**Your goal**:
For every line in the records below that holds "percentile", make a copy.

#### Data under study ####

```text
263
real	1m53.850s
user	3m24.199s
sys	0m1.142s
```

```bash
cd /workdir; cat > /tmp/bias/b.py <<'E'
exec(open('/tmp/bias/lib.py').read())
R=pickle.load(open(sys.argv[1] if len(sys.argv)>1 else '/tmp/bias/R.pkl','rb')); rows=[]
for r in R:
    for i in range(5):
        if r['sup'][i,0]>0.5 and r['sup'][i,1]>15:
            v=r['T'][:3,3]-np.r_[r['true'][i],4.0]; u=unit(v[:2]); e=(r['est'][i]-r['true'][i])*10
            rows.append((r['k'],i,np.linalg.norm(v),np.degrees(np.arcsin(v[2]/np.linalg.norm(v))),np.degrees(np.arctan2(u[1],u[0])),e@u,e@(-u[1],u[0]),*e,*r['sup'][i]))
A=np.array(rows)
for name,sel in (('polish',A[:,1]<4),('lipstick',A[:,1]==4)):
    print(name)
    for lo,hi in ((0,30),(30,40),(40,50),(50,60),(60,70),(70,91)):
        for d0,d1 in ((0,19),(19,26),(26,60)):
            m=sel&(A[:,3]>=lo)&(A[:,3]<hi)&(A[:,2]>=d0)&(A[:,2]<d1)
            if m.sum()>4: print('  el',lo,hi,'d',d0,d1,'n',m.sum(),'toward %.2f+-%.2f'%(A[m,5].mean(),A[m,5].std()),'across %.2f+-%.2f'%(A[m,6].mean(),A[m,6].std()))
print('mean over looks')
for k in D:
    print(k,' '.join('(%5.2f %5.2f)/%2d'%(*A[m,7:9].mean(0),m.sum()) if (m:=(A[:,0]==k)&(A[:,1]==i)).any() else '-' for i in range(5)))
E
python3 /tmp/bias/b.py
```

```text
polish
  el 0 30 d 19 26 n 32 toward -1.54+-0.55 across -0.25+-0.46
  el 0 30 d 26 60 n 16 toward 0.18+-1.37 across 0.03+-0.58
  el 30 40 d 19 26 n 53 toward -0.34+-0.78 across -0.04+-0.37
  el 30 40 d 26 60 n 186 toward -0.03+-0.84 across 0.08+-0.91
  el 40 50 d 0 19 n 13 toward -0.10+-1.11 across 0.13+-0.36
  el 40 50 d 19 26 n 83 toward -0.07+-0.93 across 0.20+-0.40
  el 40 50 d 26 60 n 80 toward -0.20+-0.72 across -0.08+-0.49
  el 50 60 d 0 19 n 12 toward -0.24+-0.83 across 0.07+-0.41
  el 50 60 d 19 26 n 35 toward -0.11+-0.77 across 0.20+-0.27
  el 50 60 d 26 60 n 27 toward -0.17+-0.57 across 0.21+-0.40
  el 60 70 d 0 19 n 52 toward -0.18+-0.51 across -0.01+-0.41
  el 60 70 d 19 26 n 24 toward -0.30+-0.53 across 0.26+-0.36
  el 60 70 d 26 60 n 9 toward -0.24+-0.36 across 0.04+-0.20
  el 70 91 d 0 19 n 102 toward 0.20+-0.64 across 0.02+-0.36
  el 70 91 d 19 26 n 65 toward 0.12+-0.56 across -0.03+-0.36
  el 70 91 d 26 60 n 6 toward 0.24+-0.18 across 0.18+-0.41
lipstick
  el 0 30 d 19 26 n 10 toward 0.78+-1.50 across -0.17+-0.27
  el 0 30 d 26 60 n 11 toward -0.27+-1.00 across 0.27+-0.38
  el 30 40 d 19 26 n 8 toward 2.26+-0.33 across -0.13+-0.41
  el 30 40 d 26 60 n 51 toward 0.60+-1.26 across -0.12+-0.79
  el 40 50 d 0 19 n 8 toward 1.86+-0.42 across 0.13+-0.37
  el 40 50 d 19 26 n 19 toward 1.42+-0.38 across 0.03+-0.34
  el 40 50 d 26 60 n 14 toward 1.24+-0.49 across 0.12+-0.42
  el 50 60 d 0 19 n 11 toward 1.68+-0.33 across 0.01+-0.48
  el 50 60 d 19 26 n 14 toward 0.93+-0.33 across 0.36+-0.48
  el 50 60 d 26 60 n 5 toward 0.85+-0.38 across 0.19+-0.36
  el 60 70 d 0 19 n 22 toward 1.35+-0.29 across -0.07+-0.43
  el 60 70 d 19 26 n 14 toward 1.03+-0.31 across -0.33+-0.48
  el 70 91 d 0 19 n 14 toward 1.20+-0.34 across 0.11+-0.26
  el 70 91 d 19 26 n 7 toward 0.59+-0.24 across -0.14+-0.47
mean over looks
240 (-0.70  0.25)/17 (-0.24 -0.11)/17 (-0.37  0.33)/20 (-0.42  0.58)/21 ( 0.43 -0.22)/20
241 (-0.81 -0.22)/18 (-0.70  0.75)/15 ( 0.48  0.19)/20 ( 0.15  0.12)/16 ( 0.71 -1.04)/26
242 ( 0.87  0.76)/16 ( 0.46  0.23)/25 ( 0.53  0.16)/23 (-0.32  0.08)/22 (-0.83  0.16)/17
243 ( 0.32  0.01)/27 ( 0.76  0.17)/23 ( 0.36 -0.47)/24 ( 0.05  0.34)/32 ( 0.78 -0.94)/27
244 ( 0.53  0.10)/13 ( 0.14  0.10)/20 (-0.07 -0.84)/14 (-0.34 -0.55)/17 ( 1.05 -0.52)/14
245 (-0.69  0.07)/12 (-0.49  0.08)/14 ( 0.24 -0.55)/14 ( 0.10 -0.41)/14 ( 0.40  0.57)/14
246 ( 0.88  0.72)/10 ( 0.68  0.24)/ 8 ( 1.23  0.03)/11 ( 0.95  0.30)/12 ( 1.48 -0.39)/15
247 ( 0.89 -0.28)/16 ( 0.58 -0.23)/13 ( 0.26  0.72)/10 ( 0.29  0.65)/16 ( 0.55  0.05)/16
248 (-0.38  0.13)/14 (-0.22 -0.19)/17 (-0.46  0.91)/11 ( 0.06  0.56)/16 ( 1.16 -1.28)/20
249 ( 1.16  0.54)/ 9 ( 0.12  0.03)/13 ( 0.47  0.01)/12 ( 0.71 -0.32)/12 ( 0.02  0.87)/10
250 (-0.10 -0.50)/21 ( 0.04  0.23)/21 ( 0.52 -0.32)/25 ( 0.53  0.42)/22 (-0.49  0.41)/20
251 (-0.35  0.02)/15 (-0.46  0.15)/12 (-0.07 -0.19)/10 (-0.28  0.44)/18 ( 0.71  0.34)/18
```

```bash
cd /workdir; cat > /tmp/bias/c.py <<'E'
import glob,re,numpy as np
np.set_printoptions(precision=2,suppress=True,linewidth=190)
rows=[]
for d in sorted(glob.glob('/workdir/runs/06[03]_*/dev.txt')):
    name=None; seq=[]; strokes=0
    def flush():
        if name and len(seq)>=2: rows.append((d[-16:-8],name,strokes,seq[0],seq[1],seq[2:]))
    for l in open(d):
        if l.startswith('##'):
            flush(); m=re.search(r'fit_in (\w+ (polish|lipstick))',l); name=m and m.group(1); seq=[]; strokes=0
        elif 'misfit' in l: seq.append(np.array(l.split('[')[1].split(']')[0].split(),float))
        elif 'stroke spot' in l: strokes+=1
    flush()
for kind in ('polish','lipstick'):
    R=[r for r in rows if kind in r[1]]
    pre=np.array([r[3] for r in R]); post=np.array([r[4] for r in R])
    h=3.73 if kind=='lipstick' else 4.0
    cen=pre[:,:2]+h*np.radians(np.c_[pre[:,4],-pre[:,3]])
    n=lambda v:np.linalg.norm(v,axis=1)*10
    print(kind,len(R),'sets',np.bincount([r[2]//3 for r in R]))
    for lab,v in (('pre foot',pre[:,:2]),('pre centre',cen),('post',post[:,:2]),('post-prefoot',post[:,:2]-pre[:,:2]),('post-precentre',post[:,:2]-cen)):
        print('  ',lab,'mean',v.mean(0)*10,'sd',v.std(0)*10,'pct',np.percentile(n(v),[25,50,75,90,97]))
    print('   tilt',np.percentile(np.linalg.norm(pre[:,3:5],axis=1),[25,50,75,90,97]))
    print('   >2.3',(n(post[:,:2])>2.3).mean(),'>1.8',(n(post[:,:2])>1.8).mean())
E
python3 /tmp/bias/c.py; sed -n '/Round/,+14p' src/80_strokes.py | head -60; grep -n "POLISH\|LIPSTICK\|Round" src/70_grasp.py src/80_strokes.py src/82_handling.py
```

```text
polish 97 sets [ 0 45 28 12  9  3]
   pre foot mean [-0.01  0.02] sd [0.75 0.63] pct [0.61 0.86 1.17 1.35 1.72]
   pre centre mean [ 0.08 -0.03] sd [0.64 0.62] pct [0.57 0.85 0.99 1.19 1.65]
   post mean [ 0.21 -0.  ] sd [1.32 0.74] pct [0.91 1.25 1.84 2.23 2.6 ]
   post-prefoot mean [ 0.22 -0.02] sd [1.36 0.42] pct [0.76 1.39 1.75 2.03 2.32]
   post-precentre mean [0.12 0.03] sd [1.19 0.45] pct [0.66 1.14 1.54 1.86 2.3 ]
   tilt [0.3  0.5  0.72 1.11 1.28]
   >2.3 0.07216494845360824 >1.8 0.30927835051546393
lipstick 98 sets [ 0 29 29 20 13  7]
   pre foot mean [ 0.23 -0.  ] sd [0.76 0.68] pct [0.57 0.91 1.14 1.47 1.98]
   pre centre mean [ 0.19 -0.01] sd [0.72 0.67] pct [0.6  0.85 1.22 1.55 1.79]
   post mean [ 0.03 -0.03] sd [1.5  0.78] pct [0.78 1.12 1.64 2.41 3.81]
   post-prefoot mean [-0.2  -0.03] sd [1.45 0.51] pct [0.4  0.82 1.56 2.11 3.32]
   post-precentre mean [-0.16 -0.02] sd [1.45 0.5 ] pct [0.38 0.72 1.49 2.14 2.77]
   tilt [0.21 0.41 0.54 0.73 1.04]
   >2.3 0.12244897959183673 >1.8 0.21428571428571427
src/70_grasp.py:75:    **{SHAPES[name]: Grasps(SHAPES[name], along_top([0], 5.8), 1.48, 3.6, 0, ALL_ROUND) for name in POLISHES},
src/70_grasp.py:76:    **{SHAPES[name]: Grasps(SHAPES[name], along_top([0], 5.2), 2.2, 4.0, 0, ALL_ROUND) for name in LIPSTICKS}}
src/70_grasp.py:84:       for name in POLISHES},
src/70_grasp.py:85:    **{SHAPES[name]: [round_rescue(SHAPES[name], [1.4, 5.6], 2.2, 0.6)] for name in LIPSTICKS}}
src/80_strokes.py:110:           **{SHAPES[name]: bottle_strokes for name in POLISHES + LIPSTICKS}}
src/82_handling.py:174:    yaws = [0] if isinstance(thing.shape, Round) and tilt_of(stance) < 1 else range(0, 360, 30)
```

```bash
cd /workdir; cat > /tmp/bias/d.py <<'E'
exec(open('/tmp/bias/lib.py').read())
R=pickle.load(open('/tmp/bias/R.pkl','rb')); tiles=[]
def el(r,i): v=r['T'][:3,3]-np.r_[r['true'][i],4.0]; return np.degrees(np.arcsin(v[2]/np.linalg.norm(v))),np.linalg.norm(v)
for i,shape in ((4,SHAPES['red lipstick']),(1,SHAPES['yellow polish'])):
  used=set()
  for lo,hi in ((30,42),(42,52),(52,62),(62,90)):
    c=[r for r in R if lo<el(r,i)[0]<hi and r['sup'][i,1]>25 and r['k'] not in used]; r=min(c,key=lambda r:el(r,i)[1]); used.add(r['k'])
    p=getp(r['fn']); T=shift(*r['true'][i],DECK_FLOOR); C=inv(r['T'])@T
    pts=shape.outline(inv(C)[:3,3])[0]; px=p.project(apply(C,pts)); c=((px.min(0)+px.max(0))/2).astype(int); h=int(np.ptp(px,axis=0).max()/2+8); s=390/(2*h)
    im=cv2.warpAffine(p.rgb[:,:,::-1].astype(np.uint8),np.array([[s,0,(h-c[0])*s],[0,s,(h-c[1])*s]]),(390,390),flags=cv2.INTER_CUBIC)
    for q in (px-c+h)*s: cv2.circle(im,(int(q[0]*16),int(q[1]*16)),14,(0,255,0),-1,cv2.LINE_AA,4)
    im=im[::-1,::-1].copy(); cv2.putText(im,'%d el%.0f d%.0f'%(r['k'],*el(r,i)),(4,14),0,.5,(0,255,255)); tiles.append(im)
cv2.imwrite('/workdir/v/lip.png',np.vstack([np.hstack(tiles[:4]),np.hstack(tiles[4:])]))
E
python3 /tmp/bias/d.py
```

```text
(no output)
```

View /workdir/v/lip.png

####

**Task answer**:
        print('  ',lab,'mean',v.mean(0)*10,'sd',v.std(0)*10,'pct',np.percentile(n(v),[25,50,75,90,97]))
    print('   tilt',np.percentile(np.linalg.norm(pre[:,3:5],axis=1),[25,50,75,90,97]))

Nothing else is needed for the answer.